Gert and Gideon managed to fold themselves into their vehicle without ever disengaging from Daphne, who hung from them like an oversize pendant. Her dress, Ralph noted as the ruffled seams disappeared within, was all pink crinoline: a Valentine’s cookie.
“Love your sister’s funeral outfit,” Ralph said as he slid into the passenger seat. Cecil was already inside, and the reggae had started pounding its rump poetry again. Beatrice took the back, her chin c
radled on her palm as she stared out the window. Her torso was fully in the seat, but her face was pressed against the door, as though she were split by equally strong urges to exist fully in the car and to dash herself on the road. In her mind, she was writing rhyming verse full of gray adjectives and deep feeling, in which every crow is called a raven.
“That princess costume?” Cecil asked. “She bought it from British Home Stores.

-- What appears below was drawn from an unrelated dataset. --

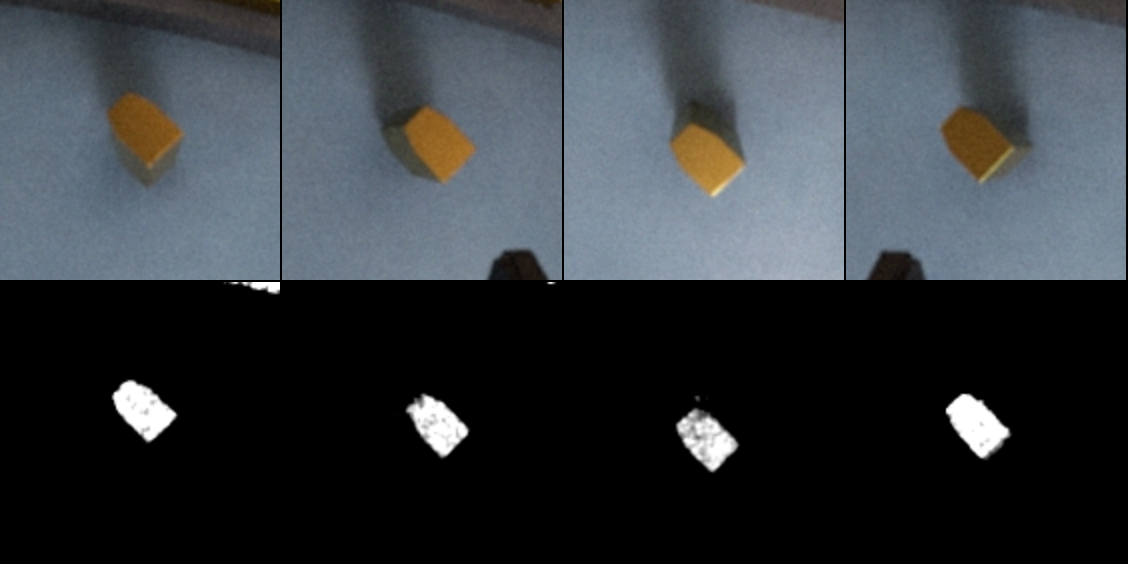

At first Mother refused to allow it in the house, but Daphne wants to be a princess, and, well, that means Daphne gets to be a princess. She’s got a chip on her shoulder because a lot of her friends actually are princesses. It was all Mother and Father could do to rip her scepter away for the funeral.”

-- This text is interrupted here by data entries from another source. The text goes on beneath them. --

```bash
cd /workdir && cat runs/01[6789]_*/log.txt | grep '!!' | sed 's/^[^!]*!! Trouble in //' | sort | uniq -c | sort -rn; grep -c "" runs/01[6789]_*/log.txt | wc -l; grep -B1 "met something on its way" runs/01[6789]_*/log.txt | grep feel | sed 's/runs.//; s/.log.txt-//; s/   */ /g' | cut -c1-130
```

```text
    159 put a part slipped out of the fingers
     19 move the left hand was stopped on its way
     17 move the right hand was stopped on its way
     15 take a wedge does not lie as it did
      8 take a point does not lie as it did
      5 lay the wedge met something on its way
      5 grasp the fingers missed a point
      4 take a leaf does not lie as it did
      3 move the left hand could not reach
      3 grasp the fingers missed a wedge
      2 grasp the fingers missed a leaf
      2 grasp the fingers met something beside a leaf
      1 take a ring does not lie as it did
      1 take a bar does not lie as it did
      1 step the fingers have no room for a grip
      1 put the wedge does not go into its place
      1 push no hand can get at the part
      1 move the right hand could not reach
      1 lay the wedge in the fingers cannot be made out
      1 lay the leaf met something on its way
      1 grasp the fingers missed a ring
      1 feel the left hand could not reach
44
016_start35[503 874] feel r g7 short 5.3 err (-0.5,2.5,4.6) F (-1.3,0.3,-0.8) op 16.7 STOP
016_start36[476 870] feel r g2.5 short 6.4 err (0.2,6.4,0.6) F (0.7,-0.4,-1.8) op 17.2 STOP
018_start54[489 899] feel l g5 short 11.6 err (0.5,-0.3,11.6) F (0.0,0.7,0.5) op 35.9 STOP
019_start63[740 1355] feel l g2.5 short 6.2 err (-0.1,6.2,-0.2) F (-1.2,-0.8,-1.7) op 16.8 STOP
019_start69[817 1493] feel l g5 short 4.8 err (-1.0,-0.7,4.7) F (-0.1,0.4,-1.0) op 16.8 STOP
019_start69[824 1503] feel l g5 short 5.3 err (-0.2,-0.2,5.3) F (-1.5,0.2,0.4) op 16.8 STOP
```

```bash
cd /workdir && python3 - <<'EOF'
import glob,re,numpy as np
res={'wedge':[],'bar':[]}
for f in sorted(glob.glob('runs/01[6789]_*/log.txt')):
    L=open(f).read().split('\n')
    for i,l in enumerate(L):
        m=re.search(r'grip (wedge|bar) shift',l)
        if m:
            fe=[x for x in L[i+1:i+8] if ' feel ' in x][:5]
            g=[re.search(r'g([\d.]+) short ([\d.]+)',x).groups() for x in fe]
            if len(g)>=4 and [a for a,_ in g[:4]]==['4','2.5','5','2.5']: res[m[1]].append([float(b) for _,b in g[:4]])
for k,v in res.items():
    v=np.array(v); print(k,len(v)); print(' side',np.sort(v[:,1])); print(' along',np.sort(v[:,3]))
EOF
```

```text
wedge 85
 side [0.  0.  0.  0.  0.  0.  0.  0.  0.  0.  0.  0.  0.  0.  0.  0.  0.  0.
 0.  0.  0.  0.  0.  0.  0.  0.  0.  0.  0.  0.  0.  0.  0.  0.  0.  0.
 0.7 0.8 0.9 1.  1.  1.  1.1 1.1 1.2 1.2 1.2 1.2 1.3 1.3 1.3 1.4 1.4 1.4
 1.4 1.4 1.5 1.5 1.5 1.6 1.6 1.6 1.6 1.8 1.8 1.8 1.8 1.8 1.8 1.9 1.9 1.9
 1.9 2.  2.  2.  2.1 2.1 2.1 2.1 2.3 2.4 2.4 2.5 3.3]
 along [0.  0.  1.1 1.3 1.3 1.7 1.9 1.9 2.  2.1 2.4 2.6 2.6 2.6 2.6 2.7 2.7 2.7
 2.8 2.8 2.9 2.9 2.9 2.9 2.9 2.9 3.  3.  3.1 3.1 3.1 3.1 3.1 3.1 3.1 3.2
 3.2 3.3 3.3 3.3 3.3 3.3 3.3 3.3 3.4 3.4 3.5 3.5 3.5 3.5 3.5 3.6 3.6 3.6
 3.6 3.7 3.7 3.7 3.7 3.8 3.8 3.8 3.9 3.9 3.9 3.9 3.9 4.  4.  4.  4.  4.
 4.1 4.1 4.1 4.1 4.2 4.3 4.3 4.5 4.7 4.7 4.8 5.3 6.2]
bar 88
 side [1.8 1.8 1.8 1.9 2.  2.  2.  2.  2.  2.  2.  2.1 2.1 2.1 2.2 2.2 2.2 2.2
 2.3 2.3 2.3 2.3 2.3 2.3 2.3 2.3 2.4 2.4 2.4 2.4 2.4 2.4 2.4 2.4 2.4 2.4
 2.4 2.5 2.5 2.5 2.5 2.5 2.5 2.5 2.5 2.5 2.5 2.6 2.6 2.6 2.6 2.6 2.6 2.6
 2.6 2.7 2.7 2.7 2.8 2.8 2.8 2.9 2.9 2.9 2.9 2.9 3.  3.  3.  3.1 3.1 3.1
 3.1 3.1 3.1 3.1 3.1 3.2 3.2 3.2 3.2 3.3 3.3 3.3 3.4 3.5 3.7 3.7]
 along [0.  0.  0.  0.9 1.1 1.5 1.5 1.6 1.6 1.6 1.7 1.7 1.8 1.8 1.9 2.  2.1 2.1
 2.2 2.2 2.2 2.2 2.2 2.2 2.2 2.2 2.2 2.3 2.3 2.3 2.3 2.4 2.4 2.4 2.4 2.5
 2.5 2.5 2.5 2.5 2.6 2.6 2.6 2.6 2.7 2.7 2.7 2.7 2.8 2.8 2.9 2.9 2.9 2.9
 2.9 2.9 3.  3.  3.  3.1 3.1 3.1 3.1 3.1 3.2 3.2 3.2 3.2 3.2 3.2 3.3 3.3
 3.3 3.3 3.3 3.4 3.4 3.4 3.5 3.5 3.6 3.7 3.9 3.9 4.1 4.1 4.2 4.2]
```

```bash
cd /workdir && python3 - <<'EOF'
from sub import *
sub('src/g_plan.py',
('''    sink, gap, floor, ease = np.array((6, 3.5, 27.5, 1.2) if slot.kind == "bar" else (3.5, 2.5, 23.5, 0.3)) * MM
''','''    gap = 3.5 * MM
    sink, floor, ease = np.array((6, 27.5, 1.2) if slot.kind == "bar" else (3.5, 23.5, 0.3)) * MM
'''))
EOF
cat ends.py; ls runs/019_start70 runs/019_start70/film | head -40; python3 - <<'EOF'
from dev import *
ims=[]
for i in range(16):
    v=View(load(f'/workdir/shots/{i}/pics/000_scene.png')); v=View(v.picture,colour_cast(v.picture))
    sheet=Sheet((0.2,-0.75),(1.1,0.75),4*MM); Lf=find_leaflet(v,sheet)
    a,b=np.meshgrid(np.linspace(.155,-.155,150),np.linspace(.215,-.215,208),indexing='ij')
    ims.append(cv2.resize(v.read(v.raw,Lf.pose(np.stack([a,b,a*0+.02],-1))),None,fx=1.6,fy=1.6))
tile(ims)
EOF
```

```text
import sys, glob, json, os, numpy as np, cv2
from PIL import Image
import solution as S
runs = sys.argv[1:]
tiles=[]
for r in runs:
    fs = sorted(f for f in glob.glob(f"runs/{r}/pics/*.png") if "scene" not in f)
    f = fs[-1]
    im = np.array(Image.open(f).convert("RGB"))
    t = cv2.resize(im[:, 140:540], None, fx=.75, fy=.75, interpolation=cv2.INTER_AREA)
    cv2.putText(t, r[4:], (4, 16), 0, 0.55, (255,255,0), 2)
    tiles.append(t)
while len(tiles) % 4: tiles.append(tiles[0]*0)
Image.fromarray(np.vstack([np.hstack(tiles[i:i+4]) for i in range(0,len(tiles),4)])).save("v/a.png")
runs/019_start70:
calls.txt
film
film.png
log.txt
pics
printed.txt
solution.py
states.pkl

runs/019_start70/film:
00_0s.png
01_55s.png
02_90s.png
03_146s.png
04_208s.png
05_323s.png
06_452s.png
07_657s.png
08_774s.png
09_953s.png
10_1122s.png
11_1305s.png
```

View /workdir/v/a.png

The tides of conversation would have called for Beatrice to speak next. But when Ralph glanced back, he caught her staring at the dingy shopping centers outside the window, her plain face impassive, her marble eyes shining and impenetrable under the sheaves of hair that almost covered her face. Perhaps she was trying to think of a word to rhyme with “anguish.”
“So she wears pink frilly stuff all the time?” Ralph asked distractedly.
“Sleeps in it, too, except when Mother puts her foot down.”
“Well, that’s good,” Ralph said.
Beatrice snorted, her first social interaction for the day.
“Dad had a special room constructed for Beatrice in her wing,” Cecil continued mutedly, after swerving around a loping tractor. “It’s got all her books. She’s big into trilogies with yellowed pages. She’s a total dork. Aren’t you, Ugs?” Cecil glanced at her and turned up the music. “I think she really wants to be the characters she reads about.”